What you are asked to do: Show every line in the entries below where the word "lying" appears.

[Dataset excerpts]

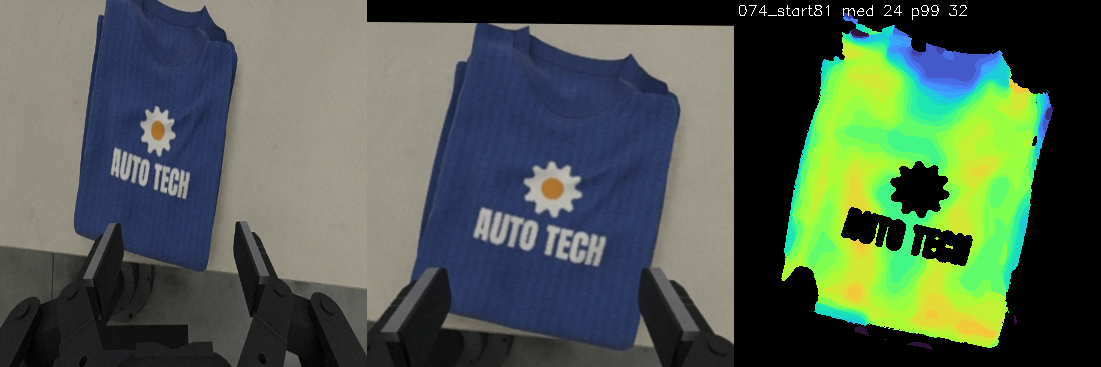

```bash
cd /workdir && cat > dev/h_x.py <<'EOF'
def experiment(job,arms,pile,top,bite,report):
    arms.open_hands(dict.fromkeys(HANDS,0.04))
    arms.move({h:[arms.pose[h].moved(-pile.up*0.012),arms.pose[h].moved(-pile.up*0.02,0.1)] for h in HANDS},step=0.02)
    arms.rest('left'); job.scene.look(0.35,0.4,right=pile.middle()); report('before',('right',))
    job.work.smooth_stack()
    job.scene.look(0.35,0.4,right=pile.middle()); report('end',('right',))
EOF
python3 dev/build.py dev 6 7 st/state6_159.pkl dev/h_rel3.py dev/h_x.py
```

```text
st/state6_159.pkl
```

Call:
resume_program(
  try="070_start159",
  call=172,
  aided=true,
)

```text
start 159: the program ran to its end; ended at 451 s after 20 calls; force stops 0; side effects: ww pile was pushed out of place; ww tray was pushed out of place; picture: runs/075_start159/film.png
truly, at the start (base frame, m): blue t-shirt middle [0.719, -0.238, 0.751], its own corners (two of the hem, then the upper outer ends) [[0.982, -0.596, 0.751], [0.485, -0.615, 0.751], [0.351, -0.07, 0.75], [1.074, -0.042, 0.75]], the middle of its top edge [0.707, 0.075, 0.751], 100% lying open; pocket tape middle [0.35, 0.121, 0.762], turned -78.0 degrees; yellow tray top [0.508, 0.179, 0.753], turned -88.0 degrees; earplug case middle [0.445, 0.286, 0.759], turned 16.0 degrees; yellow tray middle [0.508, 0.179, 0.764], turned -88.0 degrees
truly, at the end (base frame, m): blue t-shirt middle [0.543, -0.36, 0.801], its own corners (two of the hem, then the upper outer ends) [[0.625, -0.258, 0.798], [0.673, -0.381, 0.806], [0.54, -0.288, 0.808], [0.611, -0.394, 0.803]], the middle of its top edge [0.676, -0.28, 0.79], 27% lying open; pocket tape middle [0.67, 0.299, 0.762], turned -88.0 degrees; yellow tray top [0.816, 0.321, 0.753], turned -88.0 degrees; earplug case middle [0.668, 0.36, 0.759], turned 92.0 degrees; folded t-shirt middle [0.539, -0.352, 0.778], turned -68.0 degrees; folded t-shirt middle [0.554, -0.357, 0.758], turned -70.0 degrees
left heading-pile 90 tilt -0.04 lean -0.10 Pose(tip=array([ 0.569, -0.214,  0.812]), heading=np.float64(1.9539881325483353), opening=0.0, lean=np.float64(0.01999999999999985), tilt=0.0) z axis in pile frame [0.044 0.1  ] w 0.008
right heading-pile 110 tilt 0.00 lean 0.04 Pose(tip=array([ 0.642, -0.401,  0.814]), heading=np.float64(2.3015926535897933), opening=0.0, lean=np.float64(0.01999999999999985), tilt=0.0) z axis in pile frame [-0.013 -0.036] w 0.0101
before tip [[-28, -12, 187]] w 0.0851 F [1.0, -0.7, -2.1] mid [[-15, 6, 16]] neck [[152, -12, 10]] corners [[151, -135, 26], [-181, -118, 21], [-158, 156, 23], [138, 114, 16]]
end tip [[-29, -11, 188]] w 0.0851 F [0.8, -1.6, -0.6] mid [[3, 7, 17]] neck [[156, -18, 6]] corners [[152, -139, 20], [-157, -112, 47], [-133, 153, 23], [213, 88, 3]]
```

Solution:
truly, at the start (base frame, m): blue t-shirt middle [0.719, -0.238, 0.751], its own corners (two of the hem, then the upper outer ends) [[0.982, -0.596, 0.751], [0.485, -0.615, 0.751], [0.351, -0.07, 0.75], [1.074, -0.042, 0.75]], the middle of its top edge [0.707, 0.075, 0.751], 100% lying open; pocket tape middle [0.35, 0.121, 0.762], turned -78.0 degrees; yellow tray top [0.508, 0.179, 0.753], turned -88.0 degrees; earplug case middle [0.445, 0.286, 0.759], turned 16.0 degrees; yellow tray middle [0.508, 0.179, 0.764], turned -88.0 degrees
truly, at the end (base frame, m): blue t-shirt middle [0.543, -0.36, 0.801], its own corners (two of the hem, then the upper outer ends) [[0.625, -0.258, 0.798], [0.673, -0.381, 0.806], [0.54, -0.288, 0.808], [0.611, -0.394, 0.803]], the middle of its top edge [0.676, -0.28, 0.79], 27% lying open; pocket tape middle [0.67, 0.299, 0.762], turned -88.0 degrees; yellow tray top [0.816, 0.321, 0.753], turned -88.0 degrees; earplug case middle [0.668, 0.36, 0.759], turned 92.0 degrees; folded t-shirt middle [0.539, -0.352, 0.778], turned -68.0 degrees; folded t-shirt middle [0.554, -0.357, 0.758], turned -70.0 degrees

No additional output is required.